Глава 17.
Яркие всплески краски, чужая боль и переживания, вылепленные в масляных мазках, смотрели на Чарльза со стен выставки с целью вдохновить, радовать глаз. Его собственные картины занимали свои почетные места под лёгкой подсветкой, будто крича: "здесь твое место, Чарльз". Здесь – то, чего он всегда желал: искреннее признание, глубоко задумчивые взгляды критиков, едва слышный шепот публики. Но среди этого искусства, среди шипящего шампанского и ярких софитов, в нем ныла тупая тоска, которая грубо вытеснила обычное тщеславие.
Чарльз давно участвует в выставках. Уже и не знает, то ли родители оплачивали его присутствие здесь, то ли интерес к его работам действительно существует. Раньше это не имело значения: всё равно было приятно, всё равно раздувало самолюбие. Сейчас же, терпеливо кивая и позволяя хвалить себя, в голове свербит мысль о том, что никто из этих разодетых зевак, рассматривающих его работы, не может понять истинный смысл – они видят только то, что удобно. Но внутри, там, где рвётся сердце, саднит глубокая обида, изо дня в день нагнаиваясь все сильнее.
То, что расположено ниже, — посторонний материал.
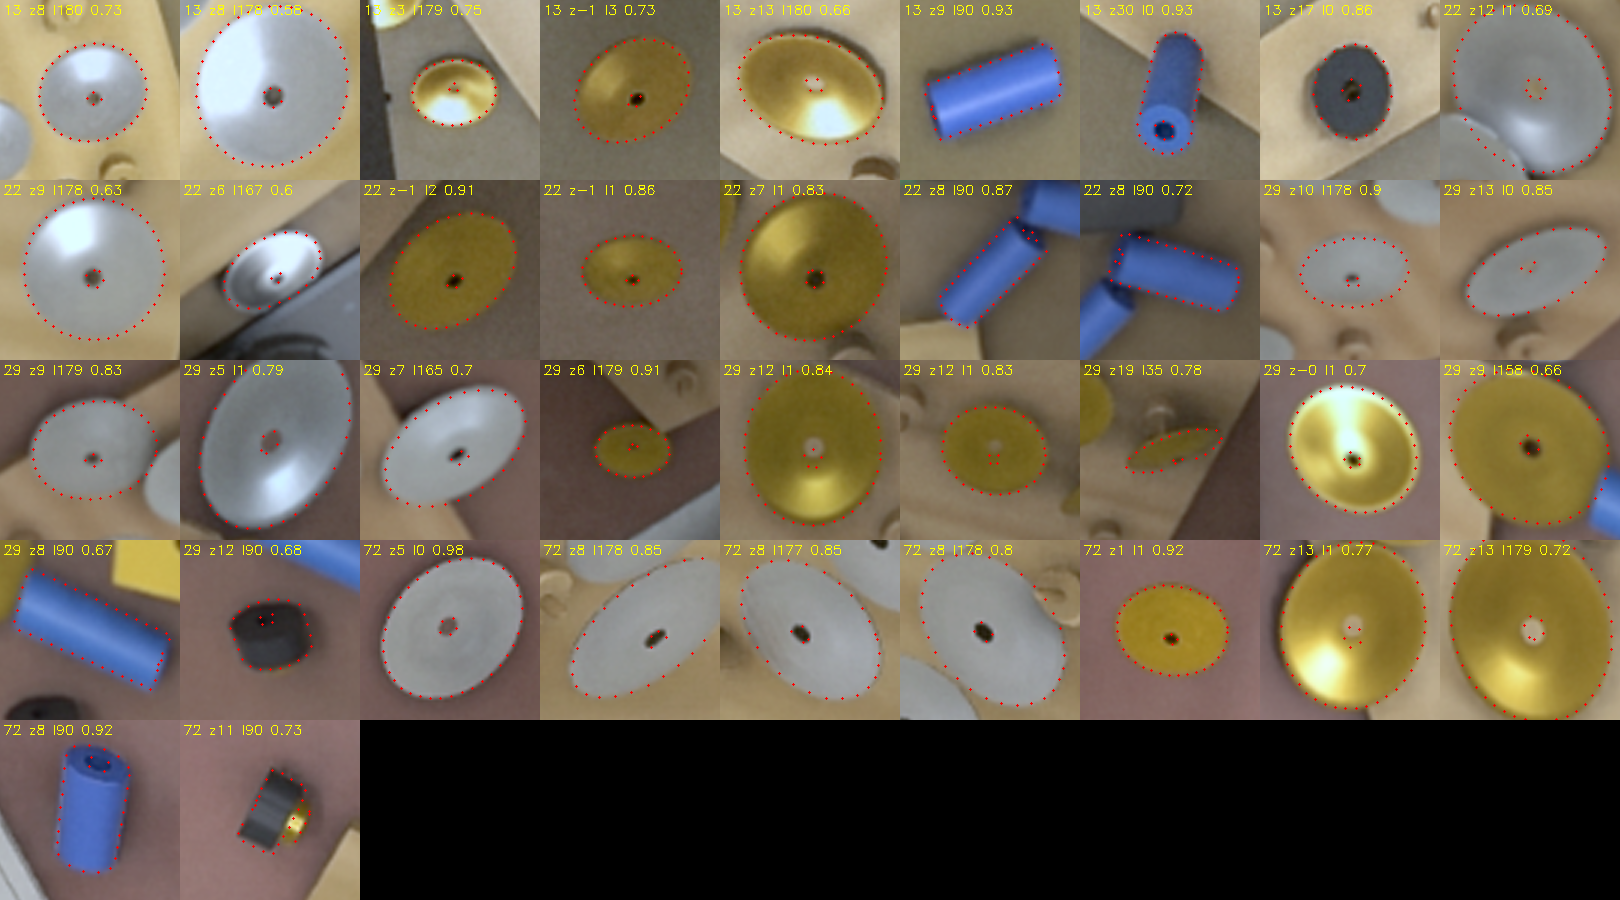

Чарльз Грэнтэм не отвечает на вопросы, которые ему задают. То ли не слышит, то ли усердно делает вид, что это его не касается. Парень сам похож на восковую фигуру: стоит подле стены, держа в руках бокал с шампанским, и смотрит под ноги, глубоко забурившись в собственные мысли. Золото переливалось в стекле, жемчужный смех дам и сухие замечания критиков вплетались в гул зала, но всё это скользило мимо.
И все же мысли упрямо увиливали от живописи к ним. К Монтэгю и Фролло.
Чарльз сам не понимал, почему они засели в голове так глубоко. Теодор никогда ничего не стоил: отстранённый, молчаливый, почти жалкий. Всегда рядом, но никогда вместе. Держаться "элиты" было выгодно, и он держался, но не более того. Их уважали, их боялись, их всегда приглашали. Только вот эта его надменность, показная "взрослость" всегда отталкивала Чарльза, не позволяя приблизиться по-настоящему. Стать другом не по расчёту, а по желанию.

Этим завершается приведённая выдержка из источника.